Clara Hopgood who was before him, it was hair, lips, eyes, just as it

was twenty years ago, just as it was with the commonest shop-boy he

met, who had escaped from the counter, and was waiting at an area

gate. It was terrible to him to find that he had so nearly lost his

self-control, but upon this point he was unjust to himself, for we

are often more distinctly aware of the strength of the temptation

than of the authority within us, which falteringly, but decisively,

enables us at last to resist it.

Then he fell to meditating how little his studies had done for him.

What was the use of them? They had not made him any stronger, and he

was no better able than other people to resist temptation. After

twenty years continuous labour he found himself capable of the

vulgarest, coarsest faults and failings from which the remotest skiey

influence in his begetting might have saved him.

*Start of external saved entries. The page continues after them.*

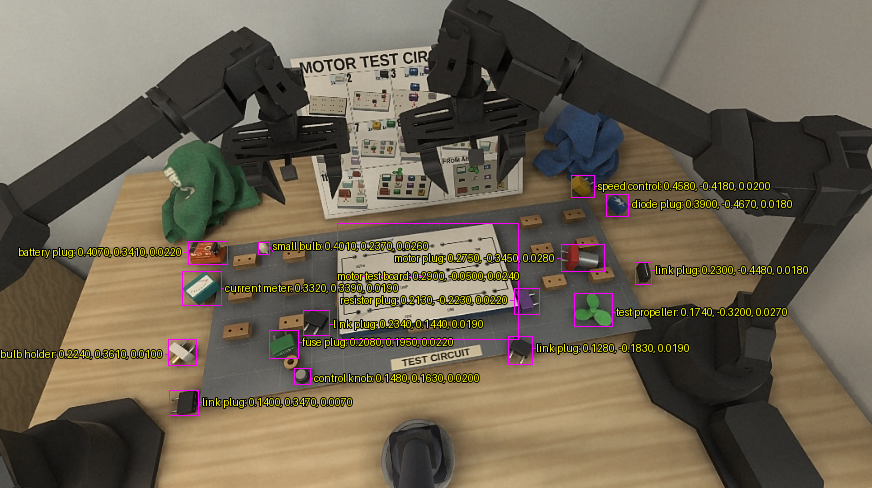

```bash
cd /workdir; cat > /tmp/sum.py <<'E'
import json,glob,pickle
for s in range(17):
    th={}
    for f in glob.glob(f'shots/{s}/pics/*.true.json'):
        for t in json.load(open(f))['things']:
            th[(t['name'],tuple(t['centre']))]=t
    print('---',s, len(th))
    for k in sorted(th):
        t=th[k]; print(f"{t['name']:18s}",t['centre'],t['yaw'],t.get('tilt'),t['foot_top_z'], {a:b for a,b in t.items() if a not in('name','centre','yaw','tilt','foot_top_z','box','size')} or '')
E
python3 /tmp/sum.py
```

Clara was not as Baruch. No such storm as that which had darkened

and disheartened him could pass over her, but she could love, perhaps

better than he, and she began to love him. It was very natural to a

woman such as Clara, for she had met a man who had said to her that

what she believed was really of some worth. Her father and mother

had been very dear to her; her sister was very dear to her, but she

had never received any such recognition as that which had now been

offered to her: her own self had never been returned to her with

such honour. She thought, too--why should she not think it?--of the

future, of the release from her dreary occupation, of a happy home

with independence, and she thought of the children that might be.

She lay down without any misgiving. She was sure he was in love with

her; she did not know much of him, certainly, in the usual meaning of

the word, but she knew enough. She would like to find out more of

his history; perhaps without exciting suspicion she might obtain it

from Mrs Caffyn.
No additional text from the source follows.